VIII. The defendants have, by law, a right to set up as many defences as they suppose to exist. (2 Rev. Stats., 352, §§ 4, 9 ; The People a. Jones, 18 Wend., 601.) Mandamus is an action. (The People ex rel. Bendon a. The County Judge of Rensselaer, 13 How. Pr. R., 399.) The only qualification to this is the right of the relator to move that the defendants be put to their election, when there is a real incompatibility between the defences. (Murray a. Smith, 1 Johnson’s cases, 105 ; Doyle a. Moulton, Ib., 246 ; Le Conte a. Pendleton, Coleman's cases, 77 ; Doyle a. Moulton, Ib., 91 ; 2 Johns., 437 ; 4 Burr, 2041; Tapping on Mand., 8, note Y., 309, 352, and 7 ; 10 Wend., 30, 32 ; Tapping on Mand., 349.) The return should not omit any of the defences. The ancient strictness is not required. The courts are very much disinclined even to quash for inconsistency. (See the cases—The King a. The Mayor of Cambridge, 2 Term R., 461 ; The King a. The Mayor, &c., of York, 5 Ib., 70 ; The King a. The Archbishop of York, 6 Ib., 495 ; Rex a. The Churchwardens of Taunton, &c., Cowp. R., 413 ; Wright a. Fawcett, Burrr, 2041 ; The King a. The Mayor of London, 9 B. & C. R., 1 ; The King a. Nockolds, 10 A. & E., 248.)
IX. The several defences set up by the return are not inconsistent. There can be no inconsistency where all the alleged facts can be true. That is the case here ; every allegation of a fact may, by possibility, be proved. There is, therefore, no contradiction in terms or in substance.
Gilbert Dean, John McKeon, and John C. Devereux, for the respondent.
*277By the Court.*—Roosevelt, J.Considering that the question, whether an acting municipal policeman not duly appointed under the old law was, nevertheless, continued under the new law, until removed by the commissioners as contended by the relator, is not entirely free from difficulty, the court are of opinion that the first clause of the return to the alternative mandamus should be allowed to stand, subject to replication or demurrer, as the relator may be advised.
As to the eleventh clause, which alleges that the relator, since the passage of the Metropolitan Act, entered into other employment inconsistent with his duties as a policeman, and received large compensation therefrom, the court are of opinion that that also, for the like reason, should be allowed to stand.
In these two particulars, therefore, the order appealed from will be modified, and, in other respects, affirmed, without costs.
Peoole on rel.
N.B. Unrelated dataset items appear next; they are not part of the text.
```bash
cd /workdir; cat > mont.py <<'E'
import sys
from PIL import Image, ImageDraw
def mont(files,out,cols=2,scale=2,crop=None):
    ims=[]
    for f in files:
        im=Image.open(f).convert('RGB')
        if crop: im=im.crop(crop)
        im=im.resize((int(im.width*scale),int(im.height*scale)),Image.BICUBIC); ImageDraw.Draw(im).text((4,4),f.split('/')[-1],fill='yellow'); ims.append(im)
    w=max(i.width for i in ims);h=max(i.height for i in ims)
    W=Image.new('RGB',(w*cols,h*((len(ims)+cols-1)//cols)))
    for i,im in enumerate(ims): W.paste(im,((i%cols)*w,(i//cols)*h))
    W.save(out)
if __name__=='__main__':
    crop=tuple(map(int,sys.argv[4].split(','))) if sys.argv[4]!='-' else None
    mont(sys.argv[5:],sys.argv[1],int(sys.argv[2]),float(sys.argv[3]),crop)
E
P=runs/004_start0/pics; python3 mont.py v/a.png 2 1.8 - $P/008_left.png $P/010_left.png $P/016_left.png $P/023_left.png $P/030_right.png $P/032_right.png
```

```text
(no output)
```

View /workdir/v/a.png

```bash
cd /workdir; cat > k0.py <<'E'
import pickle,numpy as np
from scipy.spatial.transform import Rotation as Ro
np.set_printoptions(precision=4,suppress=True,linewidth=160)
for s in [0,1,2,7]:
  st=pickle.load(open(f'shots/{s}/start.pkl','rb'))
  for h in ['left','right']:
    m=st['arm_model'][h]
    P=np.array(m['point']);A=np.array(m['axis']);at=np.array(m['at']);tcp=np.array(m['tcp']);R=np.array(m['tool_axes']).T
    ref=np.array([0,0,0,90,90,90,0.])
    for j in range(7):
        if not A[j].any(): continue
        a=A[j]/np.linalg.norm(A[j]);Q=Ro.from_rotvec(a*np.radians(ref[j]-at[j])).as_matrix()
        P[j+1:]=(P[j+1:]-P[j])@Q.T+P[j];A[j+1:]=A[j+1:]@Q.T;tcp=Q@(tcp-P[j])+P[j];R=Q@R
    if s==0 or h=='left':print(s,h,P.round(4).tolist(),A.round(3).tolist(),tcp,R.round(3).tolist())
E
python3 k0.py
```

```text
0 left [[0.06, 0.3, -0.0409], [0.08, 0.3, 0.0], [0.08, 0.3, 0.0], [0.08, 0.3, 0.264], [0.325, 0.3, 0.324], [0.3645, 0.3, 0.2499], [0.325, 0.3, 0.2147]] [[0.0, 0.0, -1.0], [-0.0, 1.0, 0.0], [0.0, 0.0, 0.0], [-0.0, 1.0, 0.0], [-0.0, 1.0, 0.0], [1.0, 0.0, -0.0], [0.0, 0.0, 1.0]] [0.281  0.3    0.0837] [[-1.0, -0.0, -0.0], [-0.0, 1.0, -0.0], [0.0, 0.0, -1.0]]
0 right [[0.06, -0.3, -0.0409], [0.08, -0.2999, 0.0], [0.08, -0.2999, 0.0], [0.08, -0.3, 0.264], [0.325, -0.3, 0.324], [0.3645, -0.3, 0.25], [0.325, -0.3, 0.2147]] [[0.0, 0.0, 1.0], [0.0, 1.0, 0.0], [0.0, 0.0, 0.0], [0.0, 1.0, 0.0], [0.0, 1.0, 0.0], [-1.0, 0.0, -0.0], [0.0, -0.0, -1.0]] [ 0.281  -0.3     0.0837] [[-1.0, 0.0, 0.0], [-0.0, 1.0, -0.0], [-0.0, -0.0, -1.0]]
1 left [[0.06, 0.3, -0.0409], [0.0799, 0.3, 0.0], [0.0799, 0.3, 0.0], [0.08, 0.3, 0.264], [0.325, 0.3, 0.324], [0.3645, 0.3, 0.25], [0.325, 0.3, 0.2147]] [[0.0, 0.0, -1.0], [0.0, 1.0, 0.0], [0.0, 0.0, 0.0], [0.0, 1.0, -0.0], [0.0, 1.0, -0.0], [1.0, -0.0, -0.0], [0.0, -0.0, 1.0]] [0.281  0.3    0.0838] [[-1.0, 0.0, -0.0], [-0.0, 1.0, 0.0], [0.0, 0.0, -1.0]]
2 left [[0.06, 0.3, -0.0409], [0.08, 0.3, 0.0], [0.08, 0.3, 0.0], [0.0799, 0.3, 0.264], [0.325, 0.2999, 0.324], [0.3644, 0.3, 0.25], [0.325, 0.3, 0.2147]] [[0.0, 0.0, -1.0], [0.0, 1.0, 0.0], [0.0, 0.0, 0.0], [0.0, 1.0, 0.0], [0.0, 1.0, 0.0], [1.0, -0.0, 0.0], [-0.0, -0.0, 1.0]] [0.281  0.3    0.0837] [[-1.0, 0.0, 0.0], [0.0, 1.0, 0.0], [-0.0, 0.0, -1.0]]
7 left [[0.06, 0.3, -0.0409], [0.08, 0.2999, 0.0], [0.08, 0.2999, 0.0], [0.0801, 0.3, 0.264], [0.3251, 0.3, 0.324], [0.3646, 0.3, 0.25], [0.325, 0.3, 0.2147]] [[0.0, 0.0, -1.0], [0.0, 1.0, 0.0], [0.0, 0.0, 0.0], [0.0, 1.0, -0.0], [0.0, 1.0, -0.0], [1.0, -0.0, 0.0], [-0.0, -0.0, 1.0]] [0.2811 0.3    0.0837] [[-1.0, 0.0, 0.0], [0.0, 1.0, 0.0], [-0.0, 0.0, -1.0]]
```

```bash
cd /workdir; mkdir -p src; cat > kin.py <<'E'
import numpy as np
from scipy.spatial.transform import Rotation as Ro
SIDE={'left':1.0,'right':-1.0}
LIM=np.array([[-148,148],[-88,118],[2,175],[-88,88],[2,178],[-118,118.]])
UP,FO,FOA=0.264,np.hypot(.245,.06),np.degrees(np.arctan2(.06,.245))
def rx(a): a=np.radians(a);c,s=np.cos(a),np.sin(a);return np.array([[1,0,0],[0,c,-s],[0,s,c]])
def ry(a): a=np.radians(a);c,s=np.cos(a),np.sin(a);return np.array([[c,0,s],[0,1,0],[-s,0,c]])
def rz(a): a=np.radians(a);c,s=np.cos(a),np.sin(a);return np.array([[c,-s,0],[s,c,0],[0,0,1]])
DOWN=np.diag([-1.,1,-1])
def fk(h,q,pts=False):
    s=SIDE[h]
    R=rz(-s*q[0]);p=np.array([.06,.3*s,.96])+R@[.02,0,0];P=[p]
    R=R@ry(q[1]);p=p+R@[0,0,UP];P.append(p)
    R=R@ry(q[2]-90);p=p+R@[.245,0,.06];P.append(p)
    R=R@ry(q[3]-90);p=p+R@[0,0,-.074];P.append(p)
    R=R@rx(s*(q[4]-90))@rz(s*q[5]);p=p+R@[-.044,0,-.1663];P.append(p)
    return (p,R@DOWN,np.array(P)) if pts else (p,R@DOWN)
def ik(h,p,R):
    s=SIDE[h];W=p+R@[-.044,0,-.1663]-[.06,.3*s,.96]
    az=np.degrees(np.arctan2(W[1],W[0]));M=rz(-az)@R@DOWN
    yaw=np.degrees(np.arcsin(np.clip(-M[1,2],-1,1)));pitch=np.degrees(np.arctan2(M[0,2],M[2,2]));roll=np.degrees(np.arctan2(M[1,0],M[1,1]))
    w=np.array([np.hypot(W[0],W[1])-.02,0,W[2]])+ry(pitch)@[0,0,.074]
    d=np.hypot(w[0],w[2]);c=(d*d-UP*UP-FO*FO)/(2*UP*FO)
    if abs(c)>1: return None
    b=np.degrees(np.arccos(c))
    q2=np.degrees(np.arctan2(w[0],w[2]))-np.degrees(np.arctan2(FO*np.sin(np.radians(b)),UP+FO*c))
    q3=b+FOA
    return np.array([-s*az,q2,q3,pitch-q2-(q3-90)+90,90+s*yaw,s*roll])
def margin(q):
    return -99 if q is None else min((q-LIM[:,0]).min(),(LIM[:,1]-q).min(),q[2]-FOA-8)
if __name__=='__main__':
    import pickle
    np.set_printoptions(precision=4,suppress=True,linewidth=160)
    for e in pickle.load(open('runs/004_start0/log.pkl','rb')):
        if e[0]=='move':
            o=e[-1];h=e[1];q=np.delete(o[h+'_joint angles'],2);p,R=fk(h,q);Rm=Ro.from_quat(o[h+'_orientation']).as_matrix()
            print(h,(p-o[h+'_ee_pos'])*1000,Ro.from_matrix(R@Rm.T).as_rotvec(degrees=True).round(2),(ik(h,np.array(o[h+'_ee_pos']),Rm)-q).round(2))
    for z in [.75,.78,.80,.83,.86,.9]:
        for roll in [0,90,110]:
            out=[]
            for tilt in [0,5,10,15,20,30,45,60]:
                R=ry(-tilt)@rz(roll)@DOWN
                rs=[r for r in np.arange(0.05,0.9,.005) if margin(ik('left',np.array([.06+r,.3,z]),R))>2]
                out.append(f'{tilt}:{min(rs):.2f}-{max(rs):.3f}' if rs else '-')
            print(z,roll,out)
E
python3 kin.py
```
McCune a. Metropolitan Police, 19 IV". Y. (6 M. P. Smith) R.
The form, of the order as settled was as follows:
“ A return having been made to the alternative mandamus issued in this case, and the relator having presented seven written objections to said return, and the same having been argued by the counsel for the respective parties, and due deliberation having been thereupon had, and it appearing to the court that the said objections are in several particulars well founded,
“ Ordered, that the first, fifth, sixth, seventh, eighth, ninth, tenth, and eleventh articles or branches of the said return be stricken out, or quashed ; and no amendment consequent upon such alterations being suggested by the respondents, and the usual time for the relator to reply or demur having expired; it is further ordered, that such time be extended till the expiration of five days from the date of this order, with liberty to either party, on two days’ notice, in case no plea or demurrer to the return so modified shall be interposed, to notice the matter for a hearing as a non-enumerated motion, to be heard and disposed of on the return as modified by this order.”
Present, Roosevelt, P. J., Clerke and Sutherland, JJ.